Thousands of children were forced to fight in Sierra Leone's 11-year civil war, which ended in 2002. More than 50,000 people were killed in the fighting and many tens of thousands more mutilated or raped by rebels.

By 2009, with Iraq in chaos, impoverished Sierra Leone was looking for a way to engage its workforce, said Maya Mynster Christensen, a researcher at the Danish Institute Against Torture who made repeated trips to the West African country.

"From a Sierra Leone government perspective the recruitment was supposedly quite a good deal because it could take the local troublemakers and send them to Iraq for a couple of years," the anthropologist told the Thomson Reuters Foundation.

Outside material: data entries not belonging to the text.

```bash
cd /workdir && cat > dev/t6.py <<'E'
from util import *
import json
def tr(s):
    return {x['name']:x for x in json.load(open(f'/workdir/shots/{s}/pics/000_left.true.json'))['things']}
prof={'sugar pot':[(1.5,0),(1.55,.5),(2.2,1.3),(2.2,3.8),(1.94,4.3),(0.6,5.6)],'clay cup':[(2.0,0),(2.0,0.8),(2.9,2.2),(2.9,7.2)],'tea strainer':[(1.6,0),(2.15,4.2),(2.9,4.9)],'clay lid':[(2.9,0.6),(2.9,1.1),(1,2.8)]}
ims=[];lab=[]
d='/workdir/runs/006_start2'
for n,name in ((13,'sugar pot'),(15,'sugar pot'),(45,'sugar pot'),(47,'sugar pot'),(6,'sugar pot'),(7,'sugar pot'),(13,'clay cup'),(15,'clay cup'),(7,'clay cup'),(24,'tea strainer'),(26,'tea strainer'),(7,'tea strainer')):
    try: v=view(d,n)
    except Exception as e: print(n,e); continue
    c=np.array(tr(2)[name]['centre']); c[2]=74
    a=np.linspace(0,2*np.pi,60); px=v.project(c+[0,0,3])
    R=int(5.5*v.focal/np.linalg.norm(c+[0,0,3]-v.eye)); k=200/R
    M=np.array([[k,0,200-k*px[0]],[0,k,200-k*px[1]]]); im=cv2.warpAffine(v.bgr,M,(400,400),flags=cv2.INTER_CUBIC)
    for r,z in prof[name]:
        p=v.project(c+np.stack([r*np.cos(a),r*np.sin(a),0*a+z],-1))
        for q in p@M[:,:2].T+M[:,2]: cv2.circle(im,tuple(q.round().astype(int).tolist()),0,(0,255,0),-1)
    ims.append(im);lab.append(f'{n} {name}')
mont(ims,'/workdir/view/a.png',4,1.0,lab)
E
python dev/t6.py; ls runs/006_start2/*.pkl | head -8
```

"The government returned the men, many of them now in their late twenties and thirties, with money earned on their overseas deployment," she said.

But Christensen said this ran counter to Sierra Leone's stated policy of demobilisation following the civil war.

Of the 72,500 combatants demobilised by January 2002, nearly 10 percent were children, according to the U.N. children's agency, UNICEF.

A spokesman for Sierra Leone's government did not immediately respond to a request for comment.

"SLAVERY"

Christensen's allegations appear in a new Danish-made documentary, "The Child Soldier's New Job", which reveals that thousands of ex-soldiers were re-assigned to private security contractors in Iraq after the 2003 U.S.-led invasion.

The Thomson Reuters Foundation cannot verify how many of those recruited to Iraq were once child combatants, but in the documentary those who were deployed described feeling awe-struck on arrival in the war-torn country.